# Proving Determinant of Unitary Matrix is Complex Number of Unit Modulus

• skrtic
In summary, the conversation discusses finding the determinant of a unitary matrix, which is a complex number with unit modulus. The expression for the modulus of a complex number is given, and the steps for finding the determinant of a unitary matrix are explained. The conversation also includes a student's attempt at solving the problem and receiving guidance.
skrtic
SOLVED

1. show that the determinant of a unitary matrix is a complex number of unit modulus

2. i know the equation for a determinant, but i guess to i am not sure what a complex number of unit modulus is either. I'm looking for guidance

Last edited:
skrtic said:
but i guess to i am not sure what a complex number of unit modulus is either. I'm looking for guidance

The modulus of a complex number $z=x+iy$, where $x$ and $y$ are real numbers representing the projections of $z$ onto the real and imaginary axes respectfully, is simply given by $|z|=\sqrt{x^2+y^2}$.

So a complex number with unit modulus is simply a complex number $z$ such that $|z|=\sqrt{x^2+y^2}=1$.

To find the determinant of a unitary matrix, start with the definition of unitary matrices (in the form of an equation) and take the determinant of both sides of the equation.

well my problem gives the matrix of [[a,b][c,d]] and gives the det([[a,b][c,d]])=ad-bc

then states the question i gave above.

i read that the |det(unitary matrix)|=1, but isn't that what i am trying to solve for.

and i am not sure if i have seen the definition of unitary matrices in the form of an equation.

right now this is for a high level undergrad quantum course which i have to take self paced and this is my first hurdle.

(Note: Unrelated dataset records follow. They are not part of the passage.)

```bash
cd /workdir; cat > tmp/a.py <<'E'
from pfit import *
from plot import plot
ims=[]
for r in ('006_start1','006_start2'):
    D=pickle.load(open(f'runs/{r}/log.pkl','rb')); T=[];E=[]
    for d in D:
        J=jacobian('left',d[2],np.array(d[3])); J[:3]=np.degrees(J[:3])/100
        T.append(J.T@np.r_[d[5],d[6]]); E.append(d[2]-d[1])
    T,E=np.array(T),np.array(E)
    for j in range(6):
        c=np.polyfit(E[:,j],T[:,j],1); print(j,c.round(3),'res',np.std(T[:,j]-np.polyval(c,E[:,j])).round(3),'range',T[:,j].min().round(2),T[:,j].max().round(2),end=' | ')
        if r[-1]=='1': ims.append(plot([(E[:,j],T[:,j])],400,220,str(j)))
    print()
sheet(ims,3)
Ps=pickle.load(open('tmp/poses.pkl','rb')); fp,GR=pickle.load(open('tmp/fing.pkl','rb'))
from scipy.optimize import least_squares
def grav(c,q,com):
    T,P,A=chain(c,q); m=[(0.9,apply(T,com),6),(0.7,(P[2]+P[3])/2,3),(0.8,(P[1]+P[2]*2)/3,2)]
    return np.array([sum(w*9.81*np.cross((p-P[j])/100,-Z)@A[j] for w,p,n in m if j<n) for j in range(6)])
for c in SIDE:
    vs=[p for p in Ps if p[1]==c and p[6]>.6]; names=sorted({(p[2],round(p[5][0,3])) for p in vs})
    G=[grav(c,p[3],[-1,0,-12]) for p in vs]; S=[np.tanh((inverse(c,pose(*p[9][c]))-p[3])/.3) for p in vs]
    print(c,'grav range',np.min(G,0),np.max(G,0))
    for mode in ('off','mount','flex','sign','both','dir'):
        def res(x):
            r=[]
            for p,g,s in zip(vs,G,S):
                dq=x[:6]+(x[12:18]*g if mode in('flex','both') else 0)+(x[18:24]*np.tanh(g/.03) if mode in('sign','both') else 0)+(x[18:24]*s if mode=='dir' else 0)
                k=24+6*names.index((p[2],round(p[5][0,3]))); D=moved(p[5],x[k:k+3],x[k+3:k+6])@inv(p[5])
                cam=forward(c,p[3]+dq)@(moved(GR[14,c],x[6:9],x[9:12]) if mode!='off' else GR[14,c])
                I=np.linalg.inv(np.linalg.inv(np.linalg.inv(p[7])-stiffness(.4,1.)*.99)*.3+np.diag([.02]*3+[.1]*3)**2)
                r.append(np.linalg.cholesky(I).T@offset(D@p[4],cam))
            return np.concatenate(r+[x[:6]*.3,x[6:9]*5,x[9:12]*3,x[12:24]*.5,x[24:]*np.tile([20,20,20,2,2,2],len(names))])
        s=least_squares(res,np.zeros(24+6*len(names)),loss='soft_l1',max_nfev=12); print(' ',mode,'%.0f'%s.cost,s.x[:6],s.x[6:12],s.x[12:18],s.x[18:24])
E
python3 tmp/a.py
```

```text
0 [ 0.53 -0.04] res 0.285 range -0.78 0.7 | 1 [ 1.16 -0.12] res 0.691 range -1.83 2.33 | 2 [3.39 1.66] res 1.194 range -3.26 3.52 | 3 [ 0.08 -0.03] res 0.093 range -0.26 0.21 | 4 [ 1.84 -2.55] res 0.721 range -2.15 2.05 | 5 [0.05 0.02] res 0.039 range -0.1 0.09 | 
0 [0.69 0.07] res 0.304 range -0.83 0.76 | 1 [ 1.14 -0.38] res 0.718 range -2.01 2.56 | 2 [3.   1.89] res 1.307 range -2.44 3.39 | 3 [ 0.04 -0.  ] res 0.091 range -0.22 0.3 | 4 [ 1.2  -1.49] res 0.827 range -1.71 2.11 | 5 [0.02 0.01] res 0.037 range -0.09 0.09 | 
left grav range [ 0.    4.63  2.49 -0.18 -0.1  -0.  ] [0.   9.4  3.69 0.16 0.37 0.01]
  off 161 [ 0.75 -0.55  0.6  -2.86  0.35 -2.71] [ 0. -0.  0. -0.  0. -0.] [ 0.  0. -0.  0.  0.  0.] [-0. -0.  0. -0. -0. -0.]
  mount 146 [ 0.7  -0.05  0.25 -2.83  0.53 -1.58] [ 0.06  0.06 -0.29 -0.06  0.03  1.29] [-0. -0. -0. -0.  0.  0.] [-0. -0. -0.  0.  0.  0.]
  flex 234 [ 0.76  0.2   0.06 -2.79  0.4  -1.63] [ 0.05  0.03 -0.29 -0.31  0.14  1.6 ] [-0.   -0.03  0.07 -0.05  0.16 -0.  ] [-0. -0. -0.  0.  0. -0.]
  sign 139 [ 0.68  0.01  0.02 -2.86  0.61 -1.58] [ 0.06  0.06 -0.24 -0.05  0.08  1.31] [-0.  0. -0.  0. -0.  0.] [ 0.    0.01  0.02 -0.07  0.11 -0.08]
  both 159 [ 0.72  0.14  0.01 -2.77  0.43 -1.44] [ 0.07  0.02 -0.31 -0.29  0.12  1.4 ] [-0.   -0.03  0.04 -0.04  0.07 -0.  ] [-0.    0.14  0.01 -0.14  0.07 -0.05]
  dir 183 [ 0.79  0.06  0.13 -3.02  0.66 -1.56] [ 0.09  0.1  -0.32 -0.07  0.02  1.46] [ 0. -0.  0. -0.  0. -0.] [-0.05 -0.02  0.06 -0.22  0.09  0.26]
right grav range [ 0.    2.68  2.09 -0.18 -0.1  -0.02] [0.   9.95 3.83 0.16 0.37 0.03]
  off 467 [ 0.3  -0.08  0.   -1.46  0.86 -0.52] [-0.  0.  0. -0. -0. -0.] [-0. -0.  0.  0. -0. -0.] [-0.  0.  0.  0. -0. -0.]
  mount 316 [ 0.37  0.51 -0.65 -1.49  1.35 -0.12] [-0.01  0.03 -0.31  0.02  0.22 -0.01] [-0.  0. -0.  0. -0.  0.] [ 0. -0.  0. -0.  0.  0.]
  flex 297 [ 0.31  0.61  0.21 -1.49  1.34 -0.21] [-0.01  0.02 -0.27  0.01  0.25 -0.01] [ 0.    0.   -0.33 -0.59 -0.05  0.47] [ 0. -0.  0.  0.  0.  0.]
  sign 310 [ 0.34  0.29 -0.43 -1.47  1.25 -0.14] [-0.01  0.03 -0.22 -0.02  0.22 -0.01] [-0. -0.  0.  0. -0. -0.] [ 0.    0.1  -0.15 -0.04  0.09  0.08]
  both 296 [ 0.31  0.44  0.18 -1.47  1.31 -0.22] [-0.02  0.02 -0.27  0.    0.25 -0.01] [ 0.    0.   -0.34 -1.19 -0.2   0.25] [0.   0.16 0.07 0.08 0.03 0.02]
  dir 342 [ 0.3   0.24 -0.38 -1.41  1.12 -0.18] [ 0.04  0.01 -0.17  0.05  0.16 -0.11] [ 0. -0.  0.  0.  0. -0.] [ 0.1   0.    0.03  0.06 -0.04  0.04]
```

this is my attempt i just thought about. call the matrix R

abs(det(R x R*))=1 since R x R* is I and det(I) = 1

and then abs(det(R) x det(R*))=1

and i get to a^2d^2+b^2c^2=1

but i don't know if that does anything for me

skrtic said:
this is my attempt i just thought about. call the matrix R

abs(det(R x R*))=1

You seem to be starting with the result you are trying to prove...looks like circular logic to me...

since R x R* is I

This is the definition of a unitary matrix, and this is what you should start with.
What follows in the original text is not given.